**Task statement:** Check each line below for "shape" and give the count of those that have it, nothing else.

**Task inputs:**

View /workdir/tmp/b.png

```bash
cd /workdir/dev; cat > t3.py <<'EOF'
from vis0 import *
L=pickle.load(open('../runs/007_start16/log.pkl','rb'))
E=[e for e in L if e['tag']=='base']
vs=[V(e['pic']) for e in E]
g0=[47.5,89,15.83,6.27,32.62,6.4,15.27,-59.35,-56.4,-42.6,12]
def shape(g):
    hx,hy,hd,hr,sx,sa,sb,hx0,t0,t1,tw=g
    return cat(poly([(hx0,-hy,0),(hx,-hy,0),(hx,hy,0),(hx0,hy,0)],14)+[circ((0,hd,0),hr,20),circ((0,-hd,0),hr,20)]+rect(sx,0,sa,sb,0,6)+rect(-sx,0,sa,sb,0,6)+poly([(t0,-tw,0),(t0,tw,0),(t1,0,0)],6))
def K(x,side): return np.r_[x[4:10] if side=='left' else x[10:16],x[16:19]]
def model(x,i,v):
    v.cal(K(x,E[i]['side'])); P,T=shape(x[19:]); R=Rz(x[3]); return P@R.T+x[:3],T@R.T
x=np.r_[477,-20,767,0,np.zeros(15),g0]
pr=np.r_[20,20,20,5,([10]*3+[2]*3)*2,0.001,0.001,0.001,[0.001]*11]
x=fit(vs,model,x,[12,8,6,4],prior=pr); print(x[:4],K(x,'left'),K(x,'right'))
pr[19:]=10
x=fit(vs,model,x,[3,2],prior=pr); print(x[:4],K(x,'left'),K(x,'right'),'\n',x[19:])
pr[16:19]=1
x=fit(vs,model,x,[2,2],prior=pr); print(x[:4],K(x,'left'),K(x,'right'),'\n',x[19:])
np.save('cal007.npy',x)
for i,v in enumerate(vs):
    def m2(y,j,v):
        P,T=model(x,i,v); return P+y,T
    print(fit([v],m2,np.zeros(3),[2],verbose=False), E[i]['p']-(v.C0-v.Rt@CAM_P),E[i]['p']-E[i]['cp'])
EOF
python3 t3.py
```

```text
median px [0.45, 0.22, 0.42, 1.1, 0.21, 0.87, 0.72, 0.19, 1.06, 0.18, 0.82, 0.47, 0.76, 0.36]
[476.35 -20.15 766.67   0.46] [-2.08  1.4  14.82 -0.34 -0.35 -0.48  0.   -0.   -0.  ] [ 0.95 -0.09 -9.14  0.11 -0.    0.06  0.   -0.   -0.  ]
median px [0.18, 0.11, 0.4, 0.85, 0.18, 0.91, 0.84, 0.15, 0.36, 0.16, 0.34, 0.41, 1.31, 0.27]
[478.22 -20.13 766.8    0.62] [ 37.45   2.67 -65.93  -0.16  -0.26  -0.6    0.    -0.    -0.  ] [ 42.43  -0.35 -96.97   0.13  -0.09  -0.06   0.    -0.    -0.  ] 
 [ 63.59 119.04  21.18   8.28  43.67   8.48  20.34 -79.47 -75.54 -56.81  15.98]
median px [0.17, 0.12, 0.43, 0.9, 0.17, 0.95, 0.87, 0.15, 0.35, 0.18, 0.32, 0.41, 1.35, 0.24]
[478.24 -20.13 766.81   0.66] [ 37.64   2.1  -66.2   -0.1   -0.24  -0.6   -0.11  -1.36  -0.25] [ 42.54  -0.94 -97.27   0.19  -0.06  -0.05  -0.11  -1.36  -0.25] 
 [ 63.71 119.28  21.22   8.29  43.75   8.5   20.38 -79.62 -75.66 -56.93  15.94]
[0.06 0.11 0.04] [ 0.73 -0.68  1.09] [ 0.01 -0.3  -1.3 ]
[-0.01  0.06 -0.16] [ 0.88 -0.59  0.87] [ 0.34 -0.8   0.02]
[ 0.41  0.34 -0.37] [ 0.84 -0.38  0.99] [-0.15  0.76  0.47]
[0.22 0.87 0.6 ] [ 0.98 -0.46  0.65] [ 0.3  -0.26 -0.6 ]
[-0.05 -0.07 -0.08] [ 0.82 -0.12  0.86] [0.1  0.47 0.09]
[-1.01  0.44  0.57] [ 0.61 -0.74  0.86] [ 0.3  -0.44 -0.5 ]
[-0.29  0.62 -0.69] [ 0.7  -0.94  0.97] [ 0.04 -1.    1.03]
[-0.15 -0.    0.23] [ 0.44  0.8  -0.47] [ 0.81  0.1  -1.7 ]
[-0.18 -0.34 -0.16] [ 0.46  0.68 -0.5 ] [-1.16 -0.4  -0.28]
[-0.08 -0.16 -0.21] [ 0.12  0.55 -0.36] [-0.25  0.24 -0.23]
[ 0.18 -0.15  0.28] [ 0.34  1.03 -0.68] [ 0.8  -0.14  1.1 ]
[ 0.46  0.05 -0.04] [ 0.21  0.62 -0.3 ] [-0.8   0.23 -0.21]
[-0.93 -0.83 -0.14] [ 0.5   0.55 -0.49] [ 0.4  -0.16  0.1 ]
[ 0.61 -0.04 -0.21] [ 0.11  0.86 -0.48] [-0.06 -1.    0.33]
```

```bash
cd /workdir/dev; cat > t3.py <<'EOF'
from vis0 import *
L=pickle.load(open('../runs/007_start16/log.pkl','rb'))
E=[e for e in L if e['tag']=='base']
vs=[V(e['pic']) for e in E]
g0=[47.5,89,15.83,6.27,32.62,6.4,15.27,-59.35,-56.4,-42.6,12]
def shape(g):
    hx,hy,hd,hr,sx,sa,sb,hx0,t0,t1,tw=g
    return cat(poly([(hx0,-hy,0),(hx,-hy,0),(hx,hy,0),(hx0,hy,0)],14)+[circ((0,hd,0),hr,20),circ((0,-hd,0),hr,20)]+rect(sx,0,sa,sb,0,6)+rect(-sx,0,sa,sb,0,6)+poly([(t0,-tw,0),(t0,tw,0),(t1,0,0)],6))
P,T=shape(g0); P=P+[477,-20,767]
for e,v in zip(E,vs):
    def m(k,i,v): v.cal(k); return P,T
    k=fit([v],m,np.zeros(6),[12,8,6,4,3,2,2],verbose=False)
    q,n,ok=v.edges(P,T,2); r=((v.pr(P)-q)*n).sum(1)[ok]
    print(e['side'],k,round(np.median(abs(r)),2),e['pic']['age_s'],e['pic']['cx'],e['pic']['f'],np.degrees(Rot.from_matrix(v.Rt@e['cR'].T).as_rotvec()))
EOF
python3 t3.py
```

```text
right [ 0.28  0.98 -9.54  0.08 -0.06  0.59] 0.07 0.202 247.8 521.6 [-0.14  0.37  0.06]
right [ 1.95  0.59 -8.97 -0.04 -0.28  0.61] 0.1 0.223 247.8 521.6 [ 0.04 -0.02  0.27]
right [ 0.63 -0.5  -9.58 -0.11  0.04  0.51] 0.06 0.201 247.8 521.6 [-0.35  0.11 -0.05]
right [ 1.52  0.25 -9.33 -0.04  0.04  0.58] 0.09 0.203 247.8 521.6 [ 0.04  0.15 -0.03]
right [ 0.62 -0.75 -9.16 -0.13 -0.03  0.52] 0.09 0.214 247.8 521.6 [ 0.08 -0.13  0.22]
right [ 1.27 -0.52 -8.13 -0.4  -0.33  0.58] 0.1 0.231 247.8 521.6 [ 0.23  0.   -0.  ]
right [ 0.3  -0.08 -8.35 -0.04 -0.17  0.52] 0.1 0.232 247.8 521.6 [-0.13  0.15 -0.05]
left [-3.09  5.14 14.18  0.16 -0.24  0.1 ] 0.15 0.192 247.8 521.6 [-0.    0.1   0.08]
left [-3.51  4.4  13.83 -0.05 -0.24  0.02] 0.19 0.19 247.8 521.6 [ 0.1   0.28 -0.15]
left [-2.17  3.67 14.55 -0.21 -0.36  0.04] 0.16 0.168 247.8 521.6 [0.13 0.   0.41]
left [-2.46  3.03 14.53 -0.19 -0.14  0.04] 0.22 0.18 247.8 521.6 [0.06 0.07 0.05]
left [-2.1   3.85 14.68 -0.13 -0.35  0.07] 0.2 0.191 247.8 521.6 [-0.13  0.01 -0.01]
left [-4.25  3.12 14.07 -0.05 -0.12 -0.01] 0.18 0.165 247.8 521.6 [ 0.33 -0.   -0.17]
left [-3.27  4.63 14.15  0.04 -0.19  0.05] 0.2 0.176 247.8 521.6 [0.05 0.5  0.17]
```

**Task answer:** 4